3ème raison : trois autres inconvénients de l’énergie nucléaire

Quand vous étiez enfant, vous n’essayiez pas, vous aussi, d’obtenir 3 vœux de plus avec votre dernier vœu ? Et bien, c’est la même chose avec la sortie du nucléaire : la troisième grande raison de fermer toutes les centrales nucléaires réside dans l’ensemble des autres inconvénients de l’énergie nucléaire. Des inconvénients qui étaient déjà connus en 2003, lors de la rédaction de la loi sur la sortie du nucléaire, et qui sont aujourd’hui plus forts que jamais. L’énergie nucléaire comporte des risques élevés, il n’existe aucune solution pour les déchets nucléaires et les conséquences en cas d’accident sont incalculables.

Une série d’accidents majeurs et de quasi-accidents ont montré que l’industrie nucléaire est beaucoup moins sûre qu’on ne l’a longtemps prétendu. Three Mile Island, Tchernobyl et Fukushima n’en sont que les exemples les plus connus. Mais la sécurité nucléaire est également une préoccupation dans notre propre pays avec plusieurs incidents, tels que la fissuration des réacteurs et le sabotage non résolu de Doel 4. De plus, nous vivons dans un monde bien différent de celui des années 70-80, lorsque nos centrales nucléaires ont été construites : plusieurs rapports de Greenpeace ont montré leur vulnérabilité aux attaques.

Quand les choses vont mal, elles vont mal. Dix ans plus tard, les conséquences de l’évacuation de dizaines de milliers de résidents locaux après la catastrophe nucléaire de Fukushima causent encore des souffrances humaines indescriptibles. Le nettoyage des zones contaminées laisse à désirer et le démarrage du démantèlement des réacteurs détruits est sans cesse reporté. Entre-temps, le coût total de la décontamination est estimé de 300 à 600 milliards d’euros, dont la majeure partie pour le contribuable japonais. À titre de comparaison, l’épargne en Belgique s’élève à près de 300 milliards d’euros. En raison de la forte densité de population et de l’industrie lourde, les dommages en cas d’accident similaire en Belgique pourraient être beaucoup plus élevés.

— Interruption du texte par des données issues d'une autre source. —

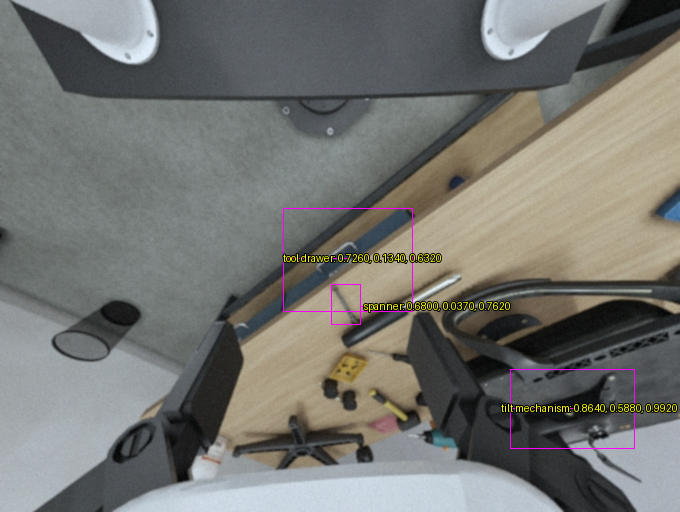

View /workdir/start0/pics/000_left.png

Mais même lorsque tout se déroule comme prévu, les centrales nucléaires produisent toujours des déchets nucléaires hautement radioactifs pour lesquels il n’existe aucune solution. Le stockage temporaire est progressivement saturé et il n’existe toujours aucun plan de stockage définitif, qui permettrait l’enfouissement sécurisé des déchets nucléaires pendant des centaines de milliers d’années. En attendant, le coût du démantèlement et du stockage est estimé à 40 milliards d’euros, un coût qui est rarement inclus dans l’estimation du coût de l’énergie nucléaire.

Tournons la page !

Le nucléaire est marginal, coûteux, risqué et va de pair avec un problème de déchets radioactifs non résolu. Il y a 60 ans, lorsqu’on a commencé à utiliser cette source d’énergie problématique, il n’y a jamais eu de débat parlementaire (et encore moins public). Mais il y a bien eu un débat pour y mettre fin, et depuis 2003, nous avons une loi qui fixe la sortie du nucléaire pour 2025. Aujourd’hui, nous sommes à un cheveu près de sa réalisation. Le temps où l’on soulevait inlassablement des doutes est terminé. Il est maintenant temps d’aller de l’avant, de fermer toutes les centrales nucléaires et d’ouvrir la voie à un système énergétique flexible, intelligent et renouvelable.